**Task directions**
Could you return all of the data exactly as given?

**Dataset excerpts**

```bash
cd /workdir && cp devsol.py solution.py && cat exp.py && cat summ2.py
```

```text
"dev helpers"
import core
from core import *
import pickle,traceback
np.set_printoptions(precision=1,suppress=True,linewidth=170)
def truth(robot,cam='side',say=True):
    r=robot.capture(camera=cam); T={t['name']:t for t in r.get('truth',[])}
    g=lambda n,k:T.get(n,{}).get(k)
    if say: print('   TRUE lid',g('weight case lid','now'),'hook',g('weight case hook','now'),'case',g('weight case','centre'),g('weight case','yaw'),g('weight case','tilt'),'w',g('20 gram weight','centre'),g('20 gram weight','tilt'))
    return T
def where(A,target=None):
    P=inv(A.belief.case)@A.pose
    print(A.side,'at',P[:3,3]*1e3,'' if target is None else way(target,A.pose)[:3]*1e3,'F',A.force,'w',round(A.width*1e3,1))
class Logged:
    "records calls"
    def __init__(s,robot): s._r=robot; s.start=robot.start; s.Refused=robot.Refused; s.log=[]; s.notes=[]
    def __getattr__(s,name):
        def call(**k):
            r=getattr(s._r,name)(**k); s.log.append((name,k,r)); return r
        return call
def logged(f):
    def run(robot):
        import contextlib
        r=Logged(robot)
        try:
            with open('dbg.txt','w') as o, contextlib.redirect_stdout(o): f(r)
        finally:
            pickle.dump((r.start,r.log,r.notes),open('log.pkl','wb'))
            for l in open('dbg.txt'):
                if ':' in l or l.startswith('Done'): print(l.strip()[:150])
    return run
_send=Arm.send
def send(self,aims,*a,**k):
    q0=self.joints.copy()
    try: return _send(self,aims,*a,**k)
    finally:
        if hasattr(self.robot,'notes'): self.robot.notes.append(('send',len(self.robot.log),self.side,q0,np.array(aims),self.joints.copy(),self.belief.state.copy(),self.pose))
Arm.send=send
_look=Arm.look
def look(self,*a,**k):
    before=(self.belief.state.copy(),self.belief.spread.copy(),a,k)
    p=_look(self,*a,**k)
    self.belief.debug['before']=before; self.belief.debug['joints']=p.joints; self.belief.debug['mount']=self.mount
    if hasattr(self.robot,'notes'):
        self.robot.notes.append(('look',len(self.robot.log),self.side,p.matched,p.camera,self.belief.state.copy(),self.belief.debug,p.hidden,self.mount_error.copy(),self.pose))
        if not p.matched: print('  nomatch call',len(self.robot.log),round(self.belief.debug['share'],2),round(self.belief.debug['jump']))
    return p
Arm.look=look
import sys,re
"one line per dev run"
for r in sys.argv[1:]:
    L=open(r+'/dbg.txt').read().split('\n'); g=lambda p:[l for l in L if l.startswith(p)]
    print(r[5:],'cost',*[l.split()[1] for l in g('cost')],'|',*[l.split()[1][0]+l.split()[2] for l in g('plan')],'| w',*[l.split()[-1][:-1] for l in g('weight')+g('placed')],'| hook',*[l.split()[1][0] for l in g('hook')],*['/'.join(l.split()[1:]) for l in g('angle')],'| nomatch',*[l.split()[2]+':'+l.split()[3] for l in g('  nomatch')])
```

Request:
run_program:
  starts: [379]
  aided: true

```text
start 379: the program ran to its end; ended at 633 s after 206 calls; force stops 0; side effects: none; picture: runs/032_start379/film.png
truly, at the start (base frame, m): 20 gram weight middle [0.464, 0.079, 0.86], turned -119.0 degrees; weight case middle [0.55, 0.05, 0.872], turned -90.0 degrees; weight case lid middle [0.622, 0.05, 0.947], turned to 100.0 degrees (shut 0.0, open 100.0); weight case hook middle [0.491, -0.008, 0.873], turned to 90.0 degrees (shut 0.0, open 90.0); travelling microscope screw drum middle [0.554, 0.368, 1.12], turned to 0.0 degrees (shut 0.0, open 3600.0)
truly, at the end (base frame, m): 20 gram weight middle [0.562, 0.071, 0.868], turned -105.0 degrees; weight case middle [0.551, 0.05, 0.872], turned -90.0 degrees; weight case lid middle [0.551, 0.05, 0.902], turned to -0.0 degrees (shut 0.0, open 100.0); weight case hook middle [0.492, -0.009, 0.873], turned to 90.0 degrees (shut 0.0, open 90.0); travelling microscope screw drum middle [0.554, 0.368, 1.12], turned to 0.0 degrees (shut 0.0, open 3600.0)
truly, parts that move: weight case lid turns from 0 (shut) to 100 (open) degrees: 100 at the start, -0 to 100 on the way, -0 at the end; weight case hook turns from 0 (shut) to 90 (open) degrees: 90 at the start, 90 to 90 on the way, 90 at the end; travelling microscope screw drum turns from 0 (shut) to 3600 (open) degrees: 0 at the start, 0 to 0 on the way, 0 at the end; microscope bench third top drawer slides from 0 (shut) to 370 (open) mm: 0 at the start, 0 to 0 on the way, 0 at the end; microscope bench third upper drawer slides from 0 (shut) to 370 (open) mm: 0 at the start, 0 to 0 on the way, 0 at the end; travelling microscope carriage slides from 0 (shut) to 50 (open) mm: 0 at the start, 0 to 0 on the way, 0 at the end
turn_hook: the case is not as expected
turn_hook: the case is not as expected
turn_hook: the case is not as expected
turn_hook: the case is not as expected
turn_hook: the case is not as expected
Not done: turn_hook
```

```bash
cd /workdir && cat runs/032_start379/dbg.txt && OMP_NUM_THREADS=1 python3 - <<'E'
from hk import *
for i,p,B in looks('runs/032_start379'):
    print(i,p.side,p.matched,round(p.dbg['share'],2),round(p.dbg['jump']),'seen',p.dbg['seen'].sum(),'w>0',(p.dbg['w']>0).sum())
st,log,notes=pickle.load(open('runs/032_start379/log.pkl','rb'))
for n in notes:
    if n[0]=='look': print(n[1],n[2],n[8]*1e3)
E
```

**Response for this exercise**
```bash
cd /workdir && cp devsol.py solution.py && cat exp.py && cat summ2.py
```

```text
"dev helpers"
import core
from core import *
import pickle,traceback
np.set_printoptions(precision=1,suppress=True,linewidth=170)
def truth(robot,cam='side',say=True):
    r=robot.capture(camera=cam); T={t['name']:t for t in r.get('truth',[])}
    g=lambda n,k:T.get(n,{}).get(k)
    if say: print('   TRUE lid',g('weight case lid','now'),'hook',g('weight case hook','now'),'case',g('weight case','centre'),g('weight case','yaw'),g('weight case','tilt'),'w',g('20 gram weight','centre'),g('20 gram weight','tilt'))
    return T
def where(A,target=None):
    P=inv(A.belief.case)@A.pose
    print(A.side,'at',P[:3,3]*1e3,'' if target is None else way(target,A.pose)[:3]*1e3,'F',A.force,'w',round(A.width*1e3,1))
class Logged:
    "records calls"
    def __init__(s,robot): s._r=robot; s.start=robot.start; s.Refused=robot.Refused; s.log=[]; s.notes=[]
    def __getattr__(s,name):
        def call(**k):
            r=getattr(s._r,name)(**k); s.log.append((name,k,r)); return r
        return call
def logged(f):
    def run(robot):
        import contextlib
        r=Logged(robot)
        try:
            with open('dbg.txt','w') as o, contextlib.redirect_stdout(o): f(r)
        finally:
            pickle.dump((r.start,r.log,r.notes),open('log.pkl','wb'))
            for l in open('dbg.txt'):
                if ':' in l or l.startswith('Done'): print(l.strip()[:150])
    return run
_send=Arm.send
def send(self,aims,*a,**k):
    q0=self.joints.copy()
    try: return _send(self,aims,*a,**k)
    finally:
        if hasattr(self.robot,'notes'): self.robot.notes.append(('send',len(self.robot.log),self.side,q0,np.array(aims),self.joints.copy(),self.belief.state.copy(),self.pose))
Arm.send=send
_look=Arm.look
def look(self,*a,**k):
    before=(self.belief.state.copy(),self.belief.spread.copy(),a,k)
    p=_look(self,*a,**k)
    self.belief.debug['before']=before; self.belief.debug['joints']=p.joints; self.belief.debug['mount']=self.mount
    if hasattr(self.robot,'notes'):
        self.robot.notes.append(('look',len(self.robot.log),self.side,p.matched,p.camera,self.belief.state.copy(),self.belief.debug,p.hidden,self.mount_error.copy(),self.pose))
        if not p.matched: print('  nomatch call',len(self.robot.log),round(self.belief.debug['share'],2),round(self.belief.debug['jump']))
    return p
Arm.look=look
import sys,re
"one line per dev run"
for r in sys.argv[1:]:
    L=open(r+'/dbg.txt').read().split('\n'); g=lambda p:[l for l in L if l.startswith(p)]
    print(r[5:],'cost',*[l.split()[1] for l in g('cost')],'|',*[l.split()[1][0]+l.split()[2] for l in g('plan')],'| w',*[l.split()[-1][:-1] for l in g('weight')+g('placed')],'| hook',*[l.split()[1][0] for l in g('hook')],*['/'.join(l.split()[1:]) for l in g('angle')],'| nomatch',*[l.split()[2]+':'+l.split()[3] for l in g('  nomatch')])
```

Request:
run_program:
  starts: [379]
  aided: true

```text
start 379: the program ran to its end; ended at 633 s after 206 calls; force stops 0; side effects: none; picture: runs/032_start379/film.png
truly, at the start (base frame, m): 20 gram weight middle [0.464, 0.079, 0.86], turned -119.0 degrees; weight case middle [0.55, 0.05, 0.872], turned -90.0 degrees; weight case lid middle [0.622, 0.05, 0.947], turned to 100.0 degrees (shut 0.0, open 100.0); weight case hook middle [0.491, -0.008, 0.873], turned to 90.0 degrees (shut 0.0, open 90.0); travelling microscope screw drum middle [0.554, 0.368, 1.12], turned to 0.0 degrees (shut 0.0, open 3600.0)
truly, at the end (base frame, m): 20 gram weight middle [0.562, 0.071, 0.868], turned -105.0 degrees; weight case middle [0.551, 0.05, 0.872], turned -90.0 degrees; weight case lid middle [0.551, 0.05, 0.902], turned to -0.0 degrees (shut 0.0, open 100.0); weight case hook middle [0.492, -0.009, 0.873], turned to 90.0 degrees (shut 0.0, open 90.0); travelling microscope screw drum middle [0.554, 0.368, 1.12], turned to 0.0 degrees (shut 0.0, open 3600.0)
truly, parts that move: weight case lid turns from 0 (shut) to 100 (open) degrees: 100 at the start, -0 to 100 on the way, -0 at the end; weight case hook turns from 0 (shut) to 90 (open) degrees: 90 at the start, 90 to 90 on the way, 90 at the end; travelling microscope screw drum turns from 0 (shut) to 3600 (open) degrees: 0 at the start, 0 to 0 on the way, 0 at the end; microscope bench third top drawer slides from 0 (shut) to 370 (open) mm: 0 at the start, 0 to 0 on the way, 0 at the end; microscope bench third upper drawer slides from 0 (shut) to 370 (open) mm: 0 at the start, 0 to 0 on the way, 0 at the end; travelling microscope carriage slides from 0 (shut) to 50 (open) mm: 0 at the start, 0 to 0 on the way, 0 at the end
turn_hook: the case is not as expected
turn_hook: the case is not as expected
turn_hook: the case is not as expected
turn_hook: the case is not as expected
turn_hook: the case is not as expected
Not done: turn_hook
```

```bash
cd /workdir && cat runs/032_start379/dbg.txt && OMP_NUM_THREADS=1 python3 - <<'E'
from hk import *
for i,p,B in looks('runs/032_start379'):
    print(i,p.side,p.matched,round(p.dbg['share'],2),round(p.dbg['jump']),'seen',p.dbg['seen'].sum(),'w>0',(p.dbg['w']>0).sum())
st,log,notes=pickle.load(open('runs/032_start379/log.pkl','rb'))
for n in notes:
    if n[0]=='look': print(n[1],n[2],n[8]*1e3)
E
```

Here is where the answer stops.